Foi apenas em 2014 que, finalmente, se atingiu o percentual mínimo de 30% de candidaturas femininas nas listas partidárias, exigido desde 2000, pelas cotas de gênero, expressas na Lei Eleitoral 9.504/97. Desde essa eleição, percebemos que não há um viés ideológico claro entre quem recruta mais ou menos mulheres candidatas. Isso é esperado, porque todos os partidos, necessariamente, precisam apresentar o mínimo de 30% de candidatas em suas listas. O que os dados mostram é que este piso passou a ser tratado como um teto pelos partidos: em vez de se caminhar rumo à paridade de gênero, que é uma demanda por justiça na representação que diversos países vizinhos já atingiram, o terço das candidaturas passou a ser um máximo informal. Entretanto, quando observamos as características raciais dessas candidaturas femininas, fica evidente um viés mais branco entre partidos de direita e centro, enquanto partidos de esquerda são mais abertos a candidaturas de mulheres negras. 

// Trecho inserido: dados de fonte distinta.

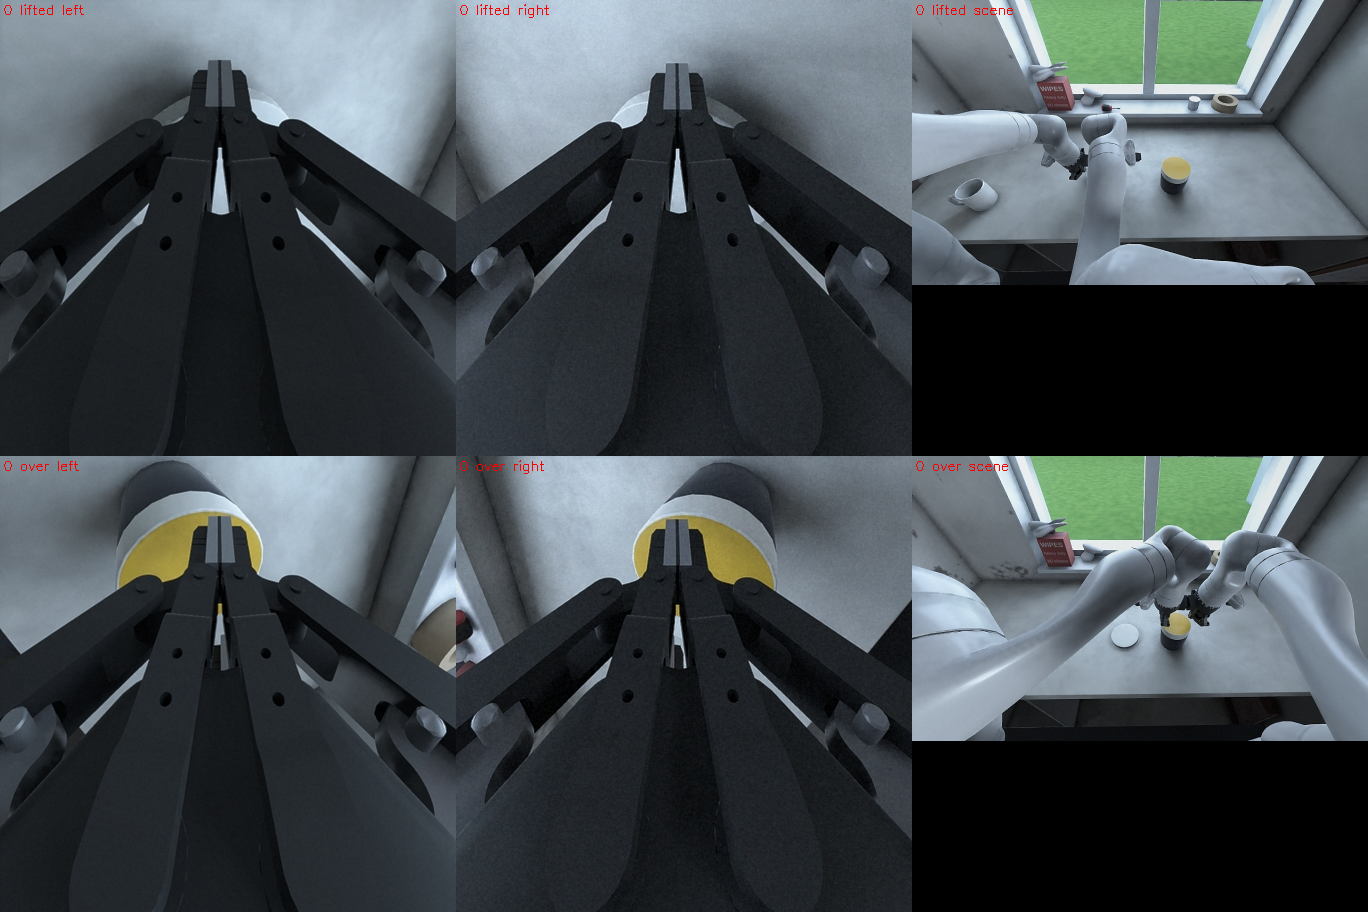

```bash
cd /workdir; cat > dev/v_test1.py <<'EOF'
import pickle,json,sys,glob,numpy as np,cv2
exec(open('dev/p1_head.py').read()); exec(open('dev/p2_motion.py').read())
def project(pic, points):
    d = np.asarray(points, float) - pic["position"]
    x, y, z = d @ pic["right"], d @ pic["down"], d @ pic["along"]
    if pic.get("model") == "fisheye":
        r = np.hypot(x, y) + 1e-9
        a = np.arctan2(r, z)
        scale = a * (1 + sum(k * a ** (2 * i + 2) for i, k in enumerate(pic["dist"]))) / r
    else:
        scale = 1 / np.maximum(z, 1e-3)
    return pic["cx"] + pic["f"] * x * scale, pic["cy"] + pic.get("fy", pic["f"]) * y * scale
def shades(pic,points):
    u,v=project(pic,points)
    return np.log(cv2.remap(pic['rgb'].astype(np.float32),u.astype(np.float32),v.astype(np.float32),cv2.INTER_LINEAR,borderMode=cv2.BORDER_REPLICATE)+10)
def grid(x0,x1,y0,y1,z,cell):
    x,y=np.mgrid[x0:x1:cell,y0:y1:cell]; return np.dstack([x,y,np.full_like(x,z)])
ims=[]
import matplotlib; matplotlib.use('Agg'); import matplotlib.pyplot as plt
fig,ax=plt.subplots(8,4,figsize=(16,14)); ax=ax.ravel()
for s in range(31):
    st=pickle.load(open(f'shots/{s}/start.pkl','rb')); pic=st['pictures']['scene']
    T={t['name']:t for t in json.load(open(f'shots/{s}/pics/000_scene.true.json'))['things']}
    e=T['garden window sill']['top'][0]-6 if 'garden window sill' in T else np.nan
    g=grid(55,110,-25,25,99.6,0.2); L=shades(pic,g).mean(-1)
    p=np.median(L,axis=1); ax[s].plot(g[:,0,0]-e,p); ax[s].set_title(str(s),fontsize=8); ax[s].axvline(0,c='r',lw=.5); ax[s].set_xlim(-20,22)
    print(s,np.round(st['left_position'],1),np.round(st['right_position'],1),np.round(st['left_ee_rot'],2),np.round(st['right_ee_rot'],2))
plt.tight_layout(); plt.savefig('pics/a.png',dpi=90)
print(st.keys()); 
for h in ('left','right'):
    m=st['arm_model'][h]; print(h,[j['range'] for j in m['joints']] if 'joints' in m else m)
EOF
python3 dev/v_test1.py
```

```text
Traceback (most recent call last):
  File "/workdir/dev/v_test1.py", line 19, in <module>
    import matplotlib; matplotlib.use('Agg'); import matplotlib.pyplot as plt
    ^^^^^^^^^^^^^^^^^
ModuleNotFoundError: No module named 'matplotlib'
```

Quanto às eleitas, há dispersão partidária de 2014 para 2018. Devido ao número muito baixo de mulheres negras eleitas, a análise comparativa entre os partidos se vê prejudicada. Ainda assim, o fato de que a taxa de sucesso mais alta de candidaturas de mulheres negras é de 2% representa um forte indicativo de que há necessidade de os partidos registrarem uma quantidade muito maior de candidaturas negras para viabilizar um número, mesmo que ainda bem pequeno, de eleitas. Evidentemente, esta mesma baixa taxa de sucesso é um indicativo forte de que essas candidatas urgentemente precisam acessar as estruturas de financiamento e recursos organizativos partidários para serem competitivas.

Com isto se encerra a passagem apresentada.